Hello and welcome in to today's solo episode of Life Beyond the Briefs. I'm your host, brian Glass, and this is the number one podcast for lawyers choosing to live a life of their own design and not live a life by default. Now, I know that you went to law school because you don't like math, but stick with me, because today's episode is the precise formula that you need in your firm in order to make a million dollars in revenue for the first time ever. Many lawyers and many law firms never break this barrier, and I've found that it's critically important for you to have the type of cash flow that you need in order to hire the teammates that will allow you to step back and focus only on the highest and best uses of your time. Today's episode is an excerpt from the most recent Great Legal Marketing Boot Camp event, which is hosted in my office in Fairfax, virginia. We have lawyers from all over the country, including Arizona, colorado, nebraska, texas and, of course, virginia and Maryland, learning how to become better marketers and build better practices. If you want to make sure that you do not miss the next boot camp event, I need your email address. You can go to greatlegalmarketingcom, subscribe to our email list and make sure that you do not miss our next event. Now on with the show.

Speaker 0:

In a solo practice, you're selling your time. The first goal in a solo practice, I think, is to get to a million dollars in revenue. To get to a million dollars in revenue, you need to generate $83,000 a month, or $19,000 a week, or $4,000 every day that you work. If you work 52 days a week, 52 weeks a year, or almost $500 per working hour. If you're working 52 weeks a year and 40 hours a week, right, and the thing is, if that's your goal, then you can't be focused on doing things that you can get somebody else to do for $100 an hour.

Speaker 0:

This is basic math. Here's the impact of average case value. So average case value in this room is anywhere from $4,000 to $40,000. And it makes a serious difference in the number of cases that you have to handle to get there. If your average case value is $5,000, you have to close 200 cases a year in order to make a million dollars. How many leads do you need to generate to close 200 cases? So for us, we're at about one to seven. So for people that call us, we can help and we will take one in every seven cases. I've got to generate 1,400 phone calls in order to make a million dollars if my average case fee is $5,000. Ours right now is somewhere around 20,000. And so that math is 50 cases, right, which is only 350 auto accident phone calls. Makes it a little bit easier, right? And so there's two ways to increase your average case value.

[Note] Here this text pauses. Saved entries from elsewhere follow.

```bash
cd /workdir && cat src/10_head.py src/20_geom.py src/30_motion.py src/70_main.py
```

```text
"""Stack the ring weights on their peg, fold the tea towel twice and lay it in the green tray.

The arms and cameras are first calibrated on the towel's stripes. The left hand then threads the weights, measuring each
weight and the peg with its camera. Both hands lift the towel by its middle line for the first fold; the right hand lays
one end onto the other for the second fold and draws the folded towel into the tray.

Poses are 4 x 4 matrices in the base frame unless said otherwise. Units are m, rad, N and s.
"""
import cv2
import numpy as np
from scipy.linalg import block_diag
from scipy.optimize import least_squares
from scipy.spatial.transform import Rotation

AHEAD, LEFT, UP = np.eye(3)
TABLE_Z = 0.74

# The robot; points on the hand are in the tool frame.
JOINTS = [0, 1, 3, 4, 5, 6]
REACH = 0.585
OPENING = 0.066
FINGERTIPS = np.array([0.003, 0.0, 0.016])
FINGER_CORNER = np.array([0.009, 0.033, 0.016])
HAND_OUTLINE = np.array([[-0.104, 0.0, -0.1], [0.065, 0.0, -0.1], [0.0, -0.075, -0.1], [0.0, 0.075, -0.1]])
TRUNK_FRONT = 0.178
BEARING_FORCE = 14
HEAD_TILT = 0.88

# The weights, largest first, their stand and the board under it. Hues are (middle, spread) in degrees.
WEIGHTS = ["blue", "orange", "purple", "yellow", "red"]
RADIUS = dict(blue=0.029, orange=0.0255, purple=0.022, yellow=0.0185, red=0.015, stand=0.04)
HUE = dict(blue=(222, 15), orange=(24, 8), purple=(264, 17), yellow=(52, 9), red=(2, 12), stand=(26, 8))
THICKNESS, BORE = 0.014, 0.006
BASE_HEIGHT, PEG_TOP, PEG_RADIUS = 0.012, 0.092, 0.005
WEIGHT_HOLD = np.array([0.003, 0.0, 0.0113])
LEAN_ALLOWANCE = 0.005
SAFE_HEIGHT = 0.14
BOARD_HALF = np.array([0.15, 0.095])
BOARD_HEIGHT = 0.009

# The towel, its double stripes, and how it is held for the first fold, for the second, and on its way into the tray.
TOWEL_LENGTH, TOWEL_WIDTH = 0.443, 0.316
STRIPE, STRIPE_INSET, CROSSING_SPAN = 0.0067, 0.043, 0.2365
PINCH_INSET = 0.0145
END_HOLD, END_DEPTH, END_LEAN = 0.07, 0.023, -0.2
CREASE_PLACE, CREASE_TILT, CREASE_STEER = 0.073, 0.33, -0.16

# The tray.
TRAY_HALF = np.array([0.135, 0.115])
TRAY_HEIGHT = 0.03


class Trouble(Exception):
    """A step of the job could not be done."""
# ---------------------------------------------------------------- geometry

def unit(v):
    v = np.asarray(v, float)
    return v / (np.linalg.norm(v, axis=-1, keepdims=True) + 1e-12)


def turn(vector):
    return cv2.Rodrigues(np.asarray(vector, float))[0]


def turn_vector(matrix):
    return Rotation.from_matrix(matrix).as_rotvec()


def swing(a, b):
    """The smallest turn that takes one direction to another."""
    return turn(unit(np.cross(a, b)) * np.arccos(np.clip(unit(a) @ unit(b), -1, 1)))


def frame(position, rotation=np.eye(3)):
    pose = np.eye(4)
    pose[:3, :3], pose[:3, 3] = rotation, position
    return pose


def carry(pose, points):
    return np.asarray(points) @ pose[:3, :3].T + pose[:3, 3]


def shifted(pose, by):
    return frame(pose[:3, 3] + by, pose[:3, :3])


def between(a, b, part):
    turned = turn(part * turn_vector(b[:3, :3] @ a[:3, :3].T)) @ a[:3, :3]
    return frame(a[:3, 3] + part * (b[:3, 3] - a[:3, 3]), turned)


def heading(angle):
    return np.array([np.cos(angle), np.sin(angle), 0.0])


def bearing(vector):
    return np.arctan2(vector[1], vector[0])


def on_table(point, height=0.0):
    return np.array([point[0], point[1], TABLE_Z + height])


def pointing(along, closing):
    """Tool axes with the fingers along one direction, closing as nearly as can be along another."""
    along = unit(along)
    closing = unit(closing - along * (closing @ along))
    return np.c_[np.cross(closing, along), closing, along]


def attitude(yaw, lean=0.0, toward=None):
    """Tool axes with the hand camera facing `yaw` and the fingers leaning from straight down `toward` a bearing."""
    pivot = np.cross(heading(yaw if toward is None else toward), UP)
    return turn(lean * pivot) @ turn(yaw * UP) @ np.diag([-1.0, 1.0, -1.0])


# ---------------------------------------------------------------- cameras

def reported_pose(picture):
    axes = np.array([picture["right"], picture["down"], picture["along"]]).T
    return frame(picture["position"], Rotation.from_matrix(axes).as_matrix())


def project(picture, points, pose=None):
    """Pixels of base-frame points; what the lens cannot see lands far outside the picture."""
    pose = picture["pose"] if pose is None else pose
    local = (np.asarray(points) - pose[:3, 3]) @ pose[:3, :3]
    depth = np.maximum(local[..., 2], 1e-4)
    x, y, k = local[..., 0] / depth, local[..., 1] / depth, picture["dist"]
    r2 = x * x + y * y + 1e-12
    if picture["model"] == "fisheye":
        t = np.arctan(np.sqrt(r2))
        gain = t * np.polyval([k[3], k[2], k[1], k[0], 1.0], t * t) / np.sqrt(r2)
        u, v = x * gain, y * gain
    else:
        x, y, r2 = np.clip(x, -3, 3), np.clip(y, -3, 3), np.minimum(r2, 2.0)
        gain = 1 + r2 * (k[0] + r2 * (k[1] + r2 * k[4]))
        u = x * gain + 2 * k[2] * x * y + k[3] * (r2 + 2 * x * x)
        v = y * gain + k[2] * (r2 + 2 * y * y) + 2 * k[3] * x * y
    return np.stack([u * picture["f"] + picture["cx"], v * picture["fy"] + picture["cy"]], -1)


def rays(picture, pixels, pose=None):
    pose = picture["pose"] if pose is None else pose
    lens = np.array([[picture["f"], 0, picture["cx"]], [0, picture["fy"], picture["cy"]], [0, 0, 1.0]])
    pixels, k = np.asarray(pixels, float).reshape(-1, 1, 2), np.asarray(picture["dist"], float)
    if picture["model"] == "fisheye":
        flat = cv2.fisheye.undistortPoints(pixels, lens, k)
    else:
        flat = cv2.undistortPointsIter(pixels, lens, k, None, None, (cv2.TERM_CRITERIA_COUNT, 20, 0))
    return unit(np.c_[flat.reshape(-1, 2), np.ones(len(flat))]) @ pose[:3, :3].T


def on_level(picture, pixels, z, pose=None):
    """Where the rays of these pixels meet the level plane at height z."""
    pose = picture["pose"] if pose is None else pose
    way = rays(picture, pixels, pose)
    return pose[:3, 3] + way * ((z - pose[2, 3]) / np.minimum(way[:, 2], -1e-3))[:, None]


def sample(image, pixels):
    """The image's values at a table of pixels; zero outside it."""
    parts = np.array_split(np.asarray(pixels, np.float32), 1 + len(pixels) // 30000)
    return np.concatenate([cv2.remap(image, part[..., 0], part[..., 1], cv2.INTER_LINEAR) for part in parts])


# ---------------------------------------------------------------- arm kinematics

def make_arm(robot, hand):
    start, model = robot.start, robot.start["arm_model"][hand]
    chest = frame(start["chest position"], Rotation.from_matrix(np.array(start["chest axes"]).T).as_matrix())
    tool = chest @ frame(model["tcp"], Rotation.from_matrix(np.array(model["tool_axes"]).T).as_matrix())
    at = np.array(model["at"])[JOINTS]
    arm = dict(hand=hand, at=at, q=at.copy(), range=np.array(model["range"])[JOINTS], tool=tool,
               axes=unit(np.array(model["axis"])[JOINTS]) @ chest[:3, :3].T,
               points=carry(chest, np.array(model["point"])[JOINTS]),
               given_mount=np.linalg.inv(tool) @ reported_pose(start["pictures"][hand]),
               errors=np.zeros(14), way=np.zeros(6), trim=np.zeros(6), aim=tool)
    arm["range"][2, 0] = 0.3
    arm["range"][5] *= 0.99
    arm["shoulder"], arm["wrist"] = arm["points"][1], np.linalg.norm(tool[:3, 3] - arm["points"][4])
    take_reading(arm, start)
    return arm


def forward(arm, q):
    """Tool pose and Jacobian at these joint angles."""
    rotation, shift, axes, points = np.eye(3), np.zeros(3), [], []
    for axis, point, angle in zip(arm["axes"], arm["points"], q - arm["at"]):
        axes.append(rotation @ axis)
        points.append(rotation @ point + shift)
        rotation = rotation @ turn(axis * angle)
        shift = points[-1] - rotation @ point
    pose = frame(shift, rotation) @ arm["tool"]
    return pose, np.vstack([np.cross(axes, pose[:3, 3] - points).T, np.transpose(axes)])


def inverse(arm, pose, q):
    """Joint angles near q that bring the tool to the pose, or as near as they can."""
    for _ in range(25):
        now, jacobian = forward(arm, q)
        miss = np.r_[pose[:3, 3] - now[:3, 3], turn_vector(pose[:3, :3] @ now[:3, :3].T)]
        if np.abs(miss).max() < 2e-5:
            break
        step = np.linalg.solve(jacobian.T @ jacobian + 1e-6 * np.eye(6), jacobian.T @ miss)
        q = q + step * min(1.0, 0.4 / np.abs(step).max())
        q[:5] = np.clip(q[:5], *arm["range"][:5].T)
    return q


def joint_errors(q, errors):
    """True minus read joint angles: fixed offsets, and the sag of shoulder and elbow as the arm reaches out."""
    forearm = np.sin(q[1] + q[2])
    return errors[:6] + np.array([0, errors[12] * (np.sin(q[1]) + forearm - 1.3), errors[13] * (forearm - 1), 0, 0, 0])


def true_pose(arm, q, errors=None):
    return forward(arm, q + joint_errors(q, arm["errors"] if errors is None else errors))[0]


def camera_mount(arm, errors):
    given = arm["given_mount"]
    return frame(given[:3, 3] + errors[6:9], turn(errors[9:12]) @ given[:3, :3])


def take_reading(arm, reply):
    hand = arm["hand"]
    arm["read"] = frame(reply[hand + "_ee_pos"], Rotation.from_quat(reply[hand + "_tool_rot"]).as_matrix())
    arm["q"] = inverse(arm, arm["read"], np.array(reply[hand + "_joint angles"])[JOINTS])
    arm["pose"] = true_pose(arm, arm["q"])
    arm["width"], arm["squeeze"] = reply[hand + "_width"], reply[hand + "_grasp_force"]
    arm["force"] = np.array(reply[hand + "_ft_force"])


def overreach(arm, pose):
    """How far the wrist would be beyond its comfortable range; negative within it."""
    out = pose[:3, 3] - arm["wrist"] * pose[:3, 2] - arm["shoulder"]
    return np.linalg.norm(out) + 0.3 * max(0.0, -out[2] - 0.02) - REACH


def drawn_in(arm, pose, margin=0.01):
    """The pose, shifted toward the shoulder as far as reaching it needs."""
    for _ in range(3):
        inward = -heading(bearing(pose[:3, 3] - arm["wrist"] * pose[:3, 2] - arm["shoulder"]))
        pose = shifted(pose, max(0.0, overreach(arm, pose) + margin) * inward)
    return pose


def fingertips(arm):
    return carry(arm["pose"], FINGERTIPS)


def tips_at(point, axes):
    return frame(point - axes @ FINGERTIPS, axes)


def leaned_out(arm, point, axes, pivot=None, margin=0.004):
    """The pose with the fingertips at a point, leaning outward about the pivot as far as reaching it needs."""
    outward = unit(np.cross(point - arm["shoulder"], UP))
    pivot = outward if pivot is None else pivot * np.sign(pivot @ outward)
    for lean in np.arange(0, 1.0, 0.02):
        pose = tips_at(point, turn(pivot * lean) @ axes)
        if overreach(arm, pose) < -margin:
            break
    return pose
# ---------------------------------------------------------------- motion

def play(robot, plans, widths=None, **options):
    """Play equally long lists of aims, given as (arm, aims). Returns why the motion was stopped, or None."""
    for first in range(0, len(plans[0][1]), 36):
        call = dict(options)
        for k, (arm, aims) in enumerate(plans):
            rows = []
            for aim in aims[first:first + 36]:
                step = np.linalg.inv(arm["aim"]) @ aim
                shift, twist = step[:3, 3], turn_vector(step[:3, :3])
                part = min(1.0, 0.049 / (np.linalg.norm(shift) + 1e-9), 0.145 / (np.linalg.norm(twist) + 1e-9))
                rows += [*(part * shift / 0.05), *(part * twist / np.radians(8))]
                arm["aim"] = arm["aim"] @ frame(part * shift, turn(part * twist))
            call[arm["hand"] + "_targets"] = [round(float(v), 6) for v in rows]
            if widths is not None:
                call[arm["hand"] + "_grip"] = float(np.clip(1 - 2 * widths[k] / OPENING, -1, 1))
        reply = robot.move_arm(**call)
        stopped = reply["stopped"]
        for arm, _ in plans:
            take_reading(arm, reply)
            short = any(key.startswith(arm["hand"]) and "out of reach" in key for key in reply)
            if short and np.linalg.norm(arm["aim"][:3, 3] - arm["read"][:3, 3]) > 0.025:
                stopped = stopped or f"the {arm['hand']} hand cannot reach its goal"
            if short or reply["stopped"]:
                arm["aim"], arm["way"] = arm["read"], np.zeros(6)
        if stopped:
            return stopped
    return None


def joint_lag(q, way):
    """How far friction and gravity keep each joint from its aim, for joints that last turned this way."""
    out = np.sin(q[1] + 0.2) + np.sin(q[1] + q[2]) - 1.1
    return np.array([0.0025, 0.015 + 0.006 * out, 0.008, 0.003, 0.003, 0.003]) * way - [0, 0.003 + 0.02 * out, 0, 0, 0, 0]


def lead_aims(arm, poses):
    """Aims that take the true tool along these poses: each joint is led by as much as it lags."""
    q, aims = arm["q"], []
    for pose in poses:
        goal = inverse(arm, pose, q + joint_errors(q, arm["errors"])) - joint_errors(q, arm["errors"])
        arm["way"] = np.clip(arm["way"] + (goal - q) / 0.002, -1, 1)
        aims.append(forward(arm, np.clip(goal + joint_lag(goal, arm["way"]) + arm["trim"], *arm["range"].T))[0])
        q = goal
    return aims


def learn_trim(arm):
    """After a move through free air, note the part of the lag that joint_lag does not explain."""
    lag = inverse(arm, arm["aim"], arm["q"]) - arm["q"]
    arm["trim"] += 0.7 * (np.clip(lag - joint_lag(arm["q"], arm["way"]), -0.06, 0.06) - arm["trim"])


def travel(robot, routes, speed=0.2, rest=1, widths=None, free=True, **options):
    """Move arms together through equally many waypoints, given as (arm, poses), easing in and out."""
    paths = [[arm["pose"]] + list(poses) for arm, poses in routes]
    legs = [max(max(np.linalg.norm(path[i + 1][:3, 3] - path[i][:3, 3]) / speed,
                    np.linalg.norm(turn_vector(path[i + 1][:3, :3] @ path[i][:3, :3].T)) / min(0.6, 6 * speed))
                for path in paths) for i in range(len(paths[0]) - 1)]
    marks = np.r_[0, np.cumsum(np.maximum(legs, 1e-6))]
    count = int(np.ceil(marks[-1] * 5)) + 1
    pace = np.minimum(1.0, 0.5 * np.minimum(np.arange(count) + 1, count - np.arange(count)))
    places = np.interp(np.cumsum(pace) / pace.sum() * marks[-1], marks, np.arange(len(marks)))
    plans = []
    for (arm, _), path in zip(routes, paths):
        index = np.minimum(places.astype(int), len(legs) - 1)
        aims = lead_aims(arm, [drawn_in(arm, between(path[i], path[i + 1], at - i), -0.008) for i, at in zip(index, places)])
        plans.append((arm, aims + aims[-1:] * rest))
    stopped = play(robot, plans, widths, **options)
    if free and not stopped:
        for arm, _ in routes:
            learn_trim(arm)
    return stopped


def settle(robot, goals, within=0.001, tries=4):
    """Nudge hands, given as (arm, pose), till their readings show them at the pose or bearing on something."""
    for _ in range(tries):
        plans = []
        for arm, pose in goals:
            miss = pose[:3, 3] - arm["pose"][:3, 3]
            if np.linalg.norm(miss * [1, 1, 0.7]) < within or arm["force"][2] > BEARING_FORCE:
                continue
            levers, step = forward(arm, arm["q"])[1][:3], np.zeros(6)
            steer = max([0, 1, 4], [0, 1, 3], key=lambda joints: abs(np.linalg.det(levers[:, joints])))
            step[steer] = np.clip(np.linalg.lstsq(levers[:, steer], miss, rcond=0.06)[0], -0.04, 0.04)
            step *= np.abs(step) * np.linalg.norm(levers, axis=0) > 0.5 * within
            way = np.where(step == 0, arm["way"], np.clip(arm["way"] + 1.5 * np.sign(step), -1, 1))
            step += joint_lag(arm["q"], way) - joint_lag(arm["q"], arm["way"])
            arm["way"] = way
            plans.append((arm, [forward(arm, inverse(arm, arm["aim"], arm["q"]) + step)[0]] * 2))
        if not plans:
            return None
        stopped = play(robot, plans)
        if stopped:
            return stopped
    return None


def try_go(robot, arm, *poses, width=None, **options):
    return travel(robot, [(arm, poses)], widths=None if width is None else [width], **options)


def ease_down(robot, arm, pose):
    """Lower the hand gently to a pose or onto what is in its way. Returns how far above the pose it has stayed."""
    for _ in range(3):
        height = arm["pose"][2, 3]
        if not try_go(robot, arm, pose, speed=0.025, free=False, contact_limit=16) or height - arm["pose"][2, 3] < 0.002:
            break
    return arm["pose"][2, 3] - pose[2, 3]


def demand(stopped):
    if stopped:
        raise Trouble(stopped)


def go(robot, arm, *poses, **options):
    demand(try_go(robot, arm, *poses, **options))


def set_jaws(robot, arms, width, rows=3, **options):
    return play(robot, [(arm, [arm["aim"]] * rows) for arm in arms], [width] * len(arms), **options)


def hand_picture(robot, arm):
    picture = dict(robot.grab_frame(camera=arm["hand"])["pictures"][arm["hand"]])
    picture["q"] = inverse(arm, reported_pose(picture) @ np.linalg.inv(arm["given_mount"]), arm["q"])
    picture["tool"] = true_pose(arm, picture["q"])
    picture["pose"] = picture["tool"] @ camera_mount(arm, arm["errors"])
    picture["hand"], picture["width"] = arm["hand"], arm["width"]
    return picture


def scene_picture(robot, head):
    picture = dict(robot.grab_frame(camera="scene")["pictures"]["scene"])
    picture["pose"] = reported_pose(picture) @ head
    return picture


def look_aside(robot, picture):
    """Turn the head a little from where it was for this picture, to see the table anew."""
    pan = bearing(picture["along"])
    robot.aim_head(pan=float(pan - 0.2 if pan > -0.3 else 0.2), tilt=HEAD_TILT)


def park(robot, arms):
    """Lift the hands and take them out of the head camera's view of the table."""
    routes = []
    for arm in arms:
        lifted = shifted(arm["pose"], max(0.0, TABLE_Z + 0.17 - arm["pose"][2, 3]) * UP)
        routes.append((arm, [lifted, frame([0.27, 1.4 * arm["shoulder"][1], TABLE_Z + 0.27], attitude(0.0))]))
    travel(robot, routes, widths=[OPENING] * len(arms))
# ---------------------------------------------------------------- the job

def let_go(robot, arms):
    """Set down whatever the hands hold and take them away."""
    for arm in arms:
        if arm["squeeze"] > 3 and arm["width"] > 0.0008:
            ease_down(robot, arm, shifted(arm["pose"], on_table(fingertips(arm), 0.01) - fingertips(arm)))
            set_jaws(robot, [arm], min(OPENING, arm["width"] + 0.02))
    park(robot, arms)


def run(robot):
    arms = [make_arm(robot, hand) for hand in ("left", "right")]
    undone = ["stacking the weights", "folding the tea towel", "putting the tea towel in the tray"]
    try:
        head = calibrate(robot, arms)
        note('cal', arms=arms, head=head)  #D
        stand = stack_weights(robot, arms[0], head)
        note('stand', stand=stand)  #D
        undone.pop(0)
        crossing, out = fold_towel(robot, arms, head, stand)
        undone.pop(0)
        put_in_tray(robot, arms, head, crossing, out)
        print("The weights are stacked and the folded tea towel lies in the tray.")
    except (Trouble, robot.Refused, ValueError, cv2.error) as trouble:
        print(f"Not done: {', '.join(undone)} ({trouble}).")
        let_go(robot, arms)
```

You can cut out all the low dollar ones, right? That would free up some of your time. If you just found somebody else who's downstream from you in your market and referred out the bottom 20% of your cases, how much of your time would that free up? The other one is to dedicate more of your time as the smart thinking brain powered lawyer to increasing the value of your cases. So one of the ways that we've done that in our practice is institute all of these stop gaps that prevent a case from turning bad.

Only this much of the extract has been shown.